The cost of education has undergone dramatic changes over the last century. Institutions like Harvard, Yale, and others were initially attended by 0.001 percent of the population. By 1900, the average tuition for private schools was anywhere from $75 to $300 per student.

Those figures have dramatically increased since. Today, the average cost of tuition for a private, 4-year, university sits at about $30,000 per year. Two-year community colleges run about $3,000 a year per student.

More than half of the nation's 20 million students borrow annually to help pay for higher education. The average student needs to borrow $26,600 in order to complete their education.

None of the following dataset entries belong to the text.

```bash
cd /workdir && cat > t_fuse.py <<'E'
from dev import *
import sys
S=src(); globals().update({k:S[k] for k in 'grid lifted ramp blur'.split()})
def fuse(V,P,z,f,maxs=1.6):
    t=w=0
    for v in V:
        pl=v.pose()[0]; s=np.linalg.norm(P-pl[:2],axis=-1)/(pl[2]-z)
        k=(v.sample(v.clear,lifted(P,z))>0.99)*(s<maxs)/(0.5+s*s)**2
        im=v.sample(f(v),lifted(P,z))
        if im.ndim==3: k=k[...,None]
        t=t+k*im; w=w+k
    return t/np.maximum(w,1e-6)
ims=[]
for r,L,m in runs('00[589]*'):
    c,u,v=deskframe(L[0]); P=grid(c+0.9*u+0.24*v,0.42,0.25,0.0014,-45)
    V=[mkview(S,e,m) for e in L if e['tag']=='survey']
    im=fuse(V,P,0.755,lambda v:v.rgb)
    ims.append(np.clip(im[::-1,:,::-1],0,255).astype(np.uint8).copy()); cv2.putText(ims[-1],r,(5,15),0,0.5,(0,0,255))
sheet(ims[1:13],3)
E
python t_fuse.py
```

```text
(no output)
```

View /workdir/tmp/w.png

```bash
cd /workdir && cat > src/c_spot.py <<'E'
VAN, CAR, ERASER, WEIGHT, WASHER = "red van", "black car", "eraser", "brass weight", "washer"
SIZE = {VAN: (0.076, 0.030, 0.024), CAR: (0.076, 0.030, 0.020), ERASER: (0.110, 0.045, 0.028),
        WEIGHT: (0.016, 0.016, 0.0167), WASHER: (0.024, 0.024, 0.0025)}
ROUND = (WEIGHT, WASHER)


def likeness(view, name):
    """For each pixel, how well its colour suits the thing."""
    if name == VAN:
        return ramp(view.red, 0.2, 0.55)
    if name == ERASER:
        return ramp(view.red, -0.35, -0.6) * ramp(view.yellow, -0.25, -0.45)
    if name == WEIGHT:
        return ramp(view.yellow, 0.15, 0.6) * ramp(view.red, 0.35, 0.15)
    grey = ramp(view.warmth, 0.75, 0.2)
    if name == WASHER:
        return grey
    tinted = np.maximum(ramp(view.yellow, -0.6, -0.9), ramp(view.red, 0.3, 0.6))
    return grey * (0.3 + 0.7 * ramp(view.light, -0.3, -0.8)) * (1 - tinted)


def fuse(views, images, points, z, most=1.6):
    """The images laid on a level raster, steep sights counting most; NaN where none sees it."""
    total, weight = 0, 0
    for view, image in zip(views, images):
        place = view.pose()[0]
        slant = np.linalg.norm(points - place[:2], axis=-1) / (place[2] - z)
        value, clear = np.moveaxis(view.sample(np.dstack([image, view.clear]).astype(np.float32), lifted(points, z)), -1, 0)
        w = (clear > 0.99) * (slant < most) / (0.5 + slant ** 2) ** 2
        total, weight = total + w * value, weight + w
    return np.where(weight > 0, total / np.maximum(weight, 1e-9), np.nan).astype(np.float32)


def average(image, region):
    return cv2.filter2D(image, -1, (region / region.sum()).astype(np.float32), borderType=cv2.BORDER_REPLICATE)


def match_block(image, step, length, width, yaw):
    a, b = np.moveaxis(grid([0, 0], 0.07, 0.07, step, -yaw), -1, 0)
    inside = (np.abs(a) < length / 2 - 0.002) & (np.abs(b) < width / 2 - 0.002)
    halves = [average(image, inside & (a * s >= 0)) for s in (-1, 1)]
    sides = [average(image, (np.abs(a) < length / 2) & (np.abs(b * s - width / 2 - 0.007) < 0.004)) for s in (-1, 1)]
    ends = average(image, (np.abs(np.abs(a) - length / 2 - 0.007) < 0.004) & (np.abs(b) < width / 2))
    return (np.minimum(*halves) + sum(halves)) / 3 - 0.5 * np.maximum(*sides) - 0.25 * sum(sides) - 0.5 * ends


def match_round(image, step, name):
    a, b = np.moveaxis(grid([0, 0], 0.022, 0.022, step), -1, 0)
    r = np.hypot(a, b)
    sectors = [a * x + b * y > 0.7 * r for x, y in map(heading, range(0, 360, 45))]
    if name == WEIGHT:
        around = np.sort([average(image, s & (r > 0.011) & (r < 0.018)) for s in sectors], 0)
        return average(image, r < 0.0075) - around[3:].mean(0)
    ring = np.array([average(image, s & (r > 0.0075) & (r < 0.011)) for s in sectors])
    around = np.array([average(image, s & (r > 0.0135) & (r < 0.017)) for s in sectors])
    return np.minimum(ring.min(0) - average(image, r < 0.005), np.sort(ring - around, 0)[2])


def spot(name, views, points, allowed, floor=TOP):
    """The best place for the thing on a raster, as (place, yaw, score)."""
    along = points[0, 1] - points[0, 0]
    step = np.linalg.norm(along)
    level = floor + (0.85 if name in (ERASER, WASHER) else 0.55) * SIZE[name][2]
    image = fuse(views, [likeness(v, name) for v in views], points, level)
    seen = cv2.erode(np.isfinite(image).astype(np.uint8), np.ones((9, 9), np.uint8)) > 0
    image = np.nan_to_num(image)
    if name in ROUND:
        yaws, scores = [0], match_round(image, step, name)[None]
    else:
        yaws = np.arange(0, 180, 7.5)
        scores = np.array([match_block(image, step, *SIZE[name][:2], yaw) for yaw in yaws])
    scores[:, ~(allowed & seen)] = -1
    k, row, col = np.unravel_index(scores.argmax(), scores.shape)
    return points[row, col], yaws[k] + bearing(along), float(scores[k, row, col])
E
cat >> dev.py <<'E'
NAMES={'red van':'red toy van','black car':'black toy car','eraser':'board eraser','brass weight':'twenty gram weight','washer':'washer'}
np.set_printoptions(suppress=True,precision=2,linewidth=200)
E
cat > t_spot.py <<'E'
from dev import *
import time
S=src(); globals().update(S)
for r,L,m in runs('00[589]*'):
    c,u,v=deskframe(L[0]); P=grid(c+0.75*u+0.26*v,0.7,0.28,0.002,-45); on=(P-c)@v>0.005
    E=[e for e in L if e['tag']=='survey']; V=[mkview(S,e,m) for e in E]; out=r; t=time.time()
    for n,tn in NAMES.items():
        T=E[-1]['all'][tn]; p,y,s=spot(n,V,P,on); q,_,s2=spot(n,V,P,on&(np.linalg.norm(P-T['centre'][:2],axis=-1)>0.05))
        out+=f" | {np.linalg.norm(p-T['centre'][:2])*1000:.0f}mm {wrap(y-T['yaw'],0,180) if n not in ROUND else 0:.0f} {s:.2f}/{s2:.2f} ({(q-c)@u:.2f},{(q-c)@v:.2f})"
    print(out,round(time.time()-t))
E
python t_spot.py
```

Meanwhile, these loans can take half a lifetime to repay. Family therapists, journalists, and veterinarians take about 30 years to pay back their college degrees. Whereas marketing, economics, and engineering graduates are likely to be debt free in under 10 years.

What is really telling about the United State's educational system is how the country stacks up abroad. Canada is the closest, the average Canadian student graduates $28,000 in debt.

The average student loan debt load in the United Kingdom in 2012 was about £26,000. China's harder to gauge, but the country's graduates owe ¥8.1 billion in loan debts as of 2012.

In Sweden and France, post-secondary education is paid for by the state, rendering up-front costs for a college degree essentially 0.

International models may be more difficult to replicate in the United States due to cultural and legal differences. Yet the consensus remains that only highly educated and innovative citizens will keep an economy competitive in today's globalized world. Whether or not the students of tomorrow will be able to shoulder the growing debt load looms overhead like a final examination that one hasn't studied for.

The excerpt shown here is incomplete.